Imagem retirada daqui

segunda-feira, novembro 21, 2011

Livro(s) Da Semana

 

As crónicas do gelo e do fogo, de George R.R.Martin

clip_image002 Já toda a gente deve ter ouvido falar da Guerra dos Tronos, mas é possível que muitos pensem que se trata de uma série de televisão e nada mais. Não podem estar mais enganados: As crónicas do gelo e do fogo, que já vão no volume V e terminam no VII, têm sido consideradas, na opinião de muitos, como uma das séries do género da Fantasia mais estupendas que alguma vez na vida foram concebidas.

Antes de torcerem o nariz à simples menção da palavra “fantasia”, convém que vocês reparem em alguns pormenores: o mundo de George R. R. Martin, ao contrário de muitas histórias fofinhas e quiduxas passadas em reinos mágicos, focam o lado mais negro de uma Idade Média imaginária: os reis são tudo menos exemplos a seguir; as princesas e rainhas não são nada purinhas e virgens; os cavaleiros, em vez de serem Aragorns e Harry Potters, são monstros que pilham, matam, violam e se engolem uns aos outros; a religião é motivo de problema e nunca motivo de prazer; o povo não passa de um conjunto de escravos servis, vítimas da fome e da guerra, e constante alvo da ganância e maldade dos senhores das terras; os casamentos não passam de jogos de xadrez, e as famílias reais devoram-se umas às outras. E no meio desta chacina imperdoável, - excetuando os sobreviventes da Casa Real Stark e os soldados desgraçados que vivem nas muralhas, e que tentam defender um mundo em ruínas – ainda ninguém se apercebeu que o Inverno está à porta, irá durar anos intermináveis, e ninguém se preparou para o inferno que aí vem, pois os vários reinos estão todos ocupados a morderem-se e ferirem-se uns aos outros, em vez de tomarem medidas sensatas para a sua sobrevivência.

As crónicas do gelo e do fogo são uma condenação feroz à maldade e estupidez humanas, mas são também um elogio a todos os humanos que, perante a barbaridade a maldade, conseguem, de alguma forma, manter um mínimo de pureza e de honra nos seus corações.
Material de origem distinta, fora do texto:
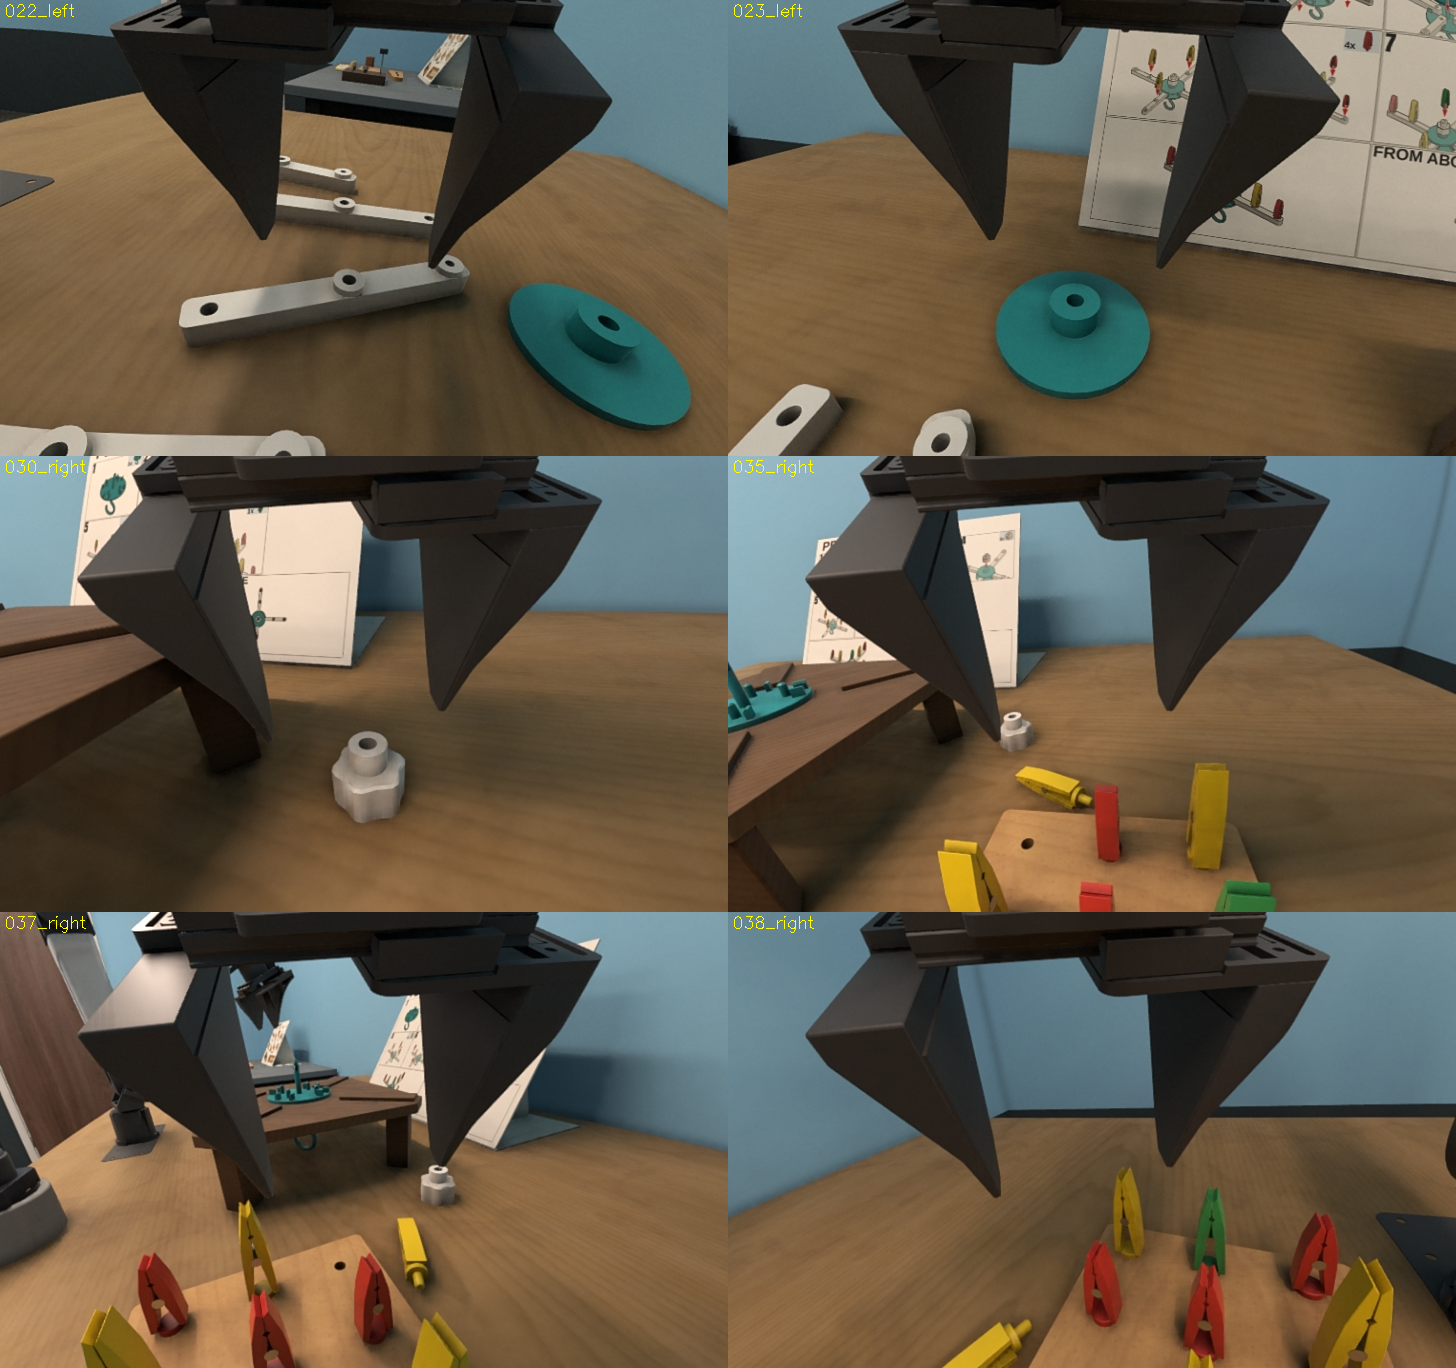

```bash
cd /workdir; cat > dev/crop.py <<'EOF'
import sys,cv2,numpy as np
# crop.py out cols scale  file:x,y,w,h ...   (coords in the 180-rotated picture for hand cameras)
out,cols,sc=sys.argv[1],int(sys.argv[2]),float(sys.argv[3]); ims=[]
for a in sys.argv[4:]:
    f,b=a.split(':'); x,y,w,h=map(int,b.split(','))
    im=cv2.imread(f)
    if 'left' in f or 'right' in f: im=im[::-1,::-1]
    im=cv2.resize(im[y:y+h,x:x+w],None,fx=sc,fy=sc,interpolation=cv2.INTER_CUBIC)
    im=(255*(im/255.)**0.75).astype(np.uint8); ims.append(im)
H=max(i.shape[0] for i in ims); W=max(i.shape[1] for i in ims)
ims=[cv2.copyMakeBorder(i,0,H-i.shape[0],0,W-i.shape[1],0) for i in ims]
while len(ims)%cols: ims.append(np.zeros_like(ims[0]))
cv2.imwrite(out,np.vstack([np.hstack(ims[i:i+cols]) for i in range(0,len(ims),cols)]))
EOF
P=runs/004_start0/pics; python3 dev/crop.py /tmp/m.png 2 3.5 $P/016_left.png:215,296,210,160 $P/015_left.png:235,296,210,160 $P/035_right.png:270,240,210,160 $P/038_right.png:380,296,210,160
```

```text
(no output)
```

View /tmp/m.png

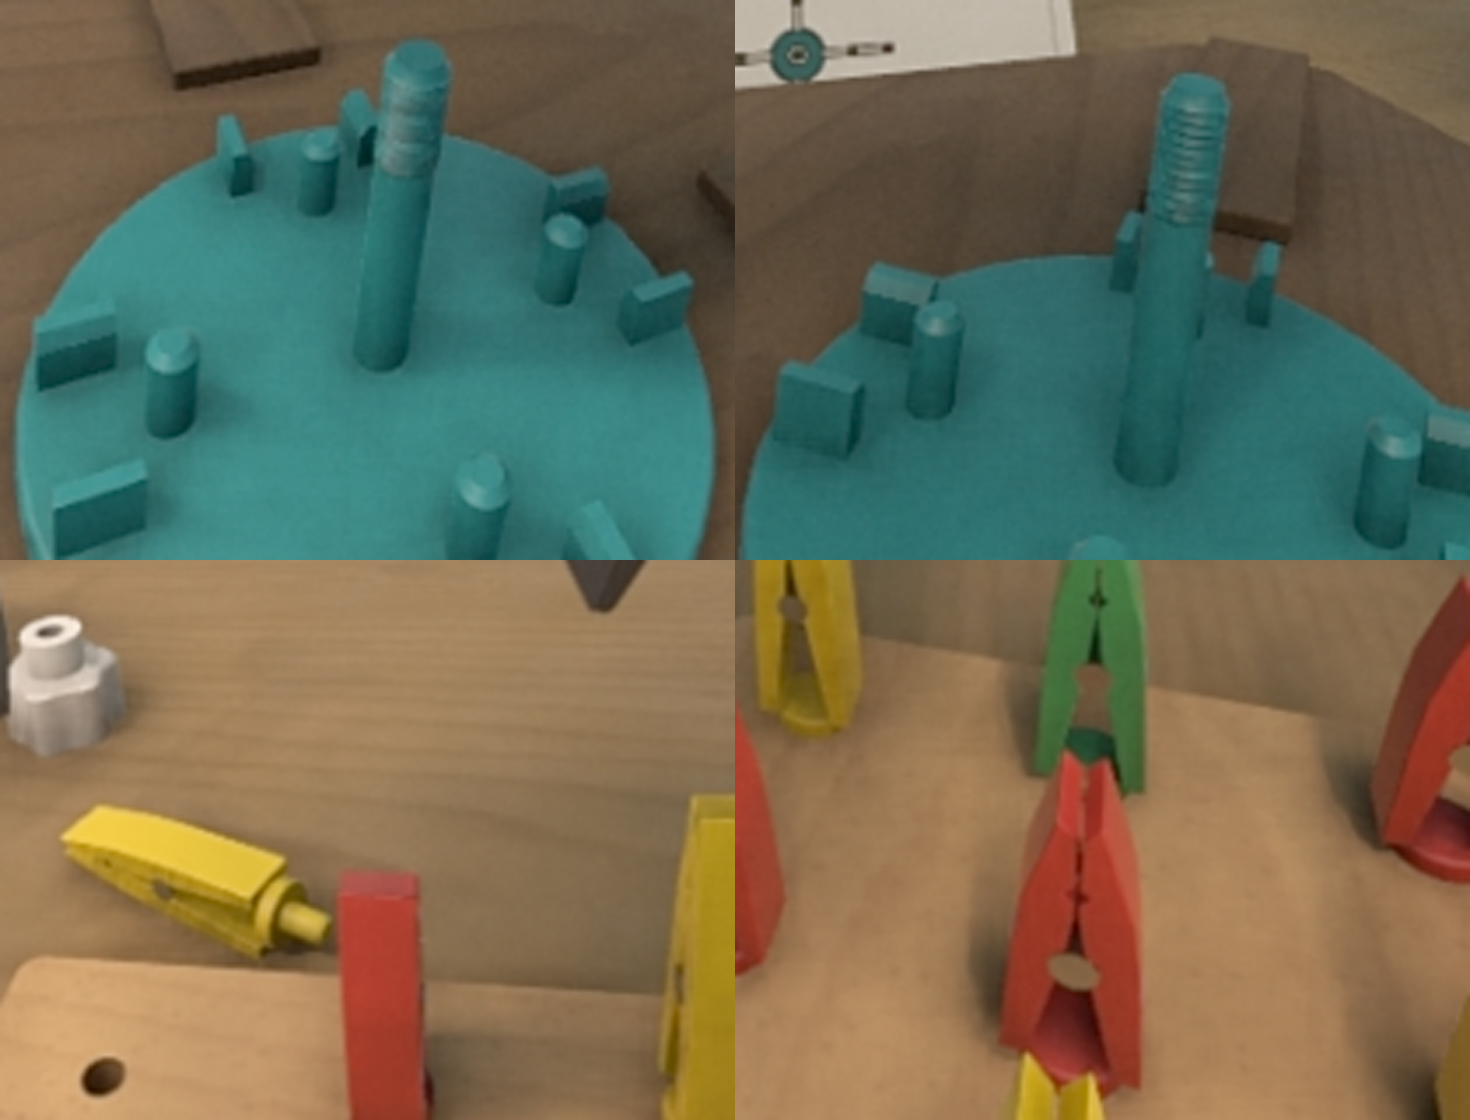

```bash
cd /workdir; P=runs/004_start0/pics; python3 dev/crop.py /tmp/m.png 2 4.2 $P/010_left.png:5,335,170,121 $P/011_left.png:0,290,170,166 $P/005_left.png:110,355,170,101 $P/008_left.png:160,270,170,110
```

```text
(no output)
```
É o caso da Casa Real Stark, que irá pagar um preço muito caro por tentar justa e honesta. No entanto, a esperança é a última a morrer: os filhos sobreviverão, separar-se-ão e cada um será uma peça-chave para a o futuro deste mundo imaginário.

Avisamos já que, no início, o leitor vai ter dificuldades em tentar descobrir quem é quem: as personagens são tantas que, por vezes, é necessário ir ao índex e apanhar o fio da meada. No entanto, há já muito, muito tempo que não se via uma saga tão bem escrita e tão profunda.

Ao contrário de muitas editoras, a nossa Saída de Emergência optou por dividir cada volume em dois, precisamente para evitar que o tamanho gigantesco dos mesmos pudesse assustar e afastar potenciais leitores. A nossa escola adquiriu apenas os primeiros três “capítulos”. Porém, se vocês estiverem interessados em continuar a ler a saga (ainda não terminou!!), peçam à biblioteca que compre os próximos.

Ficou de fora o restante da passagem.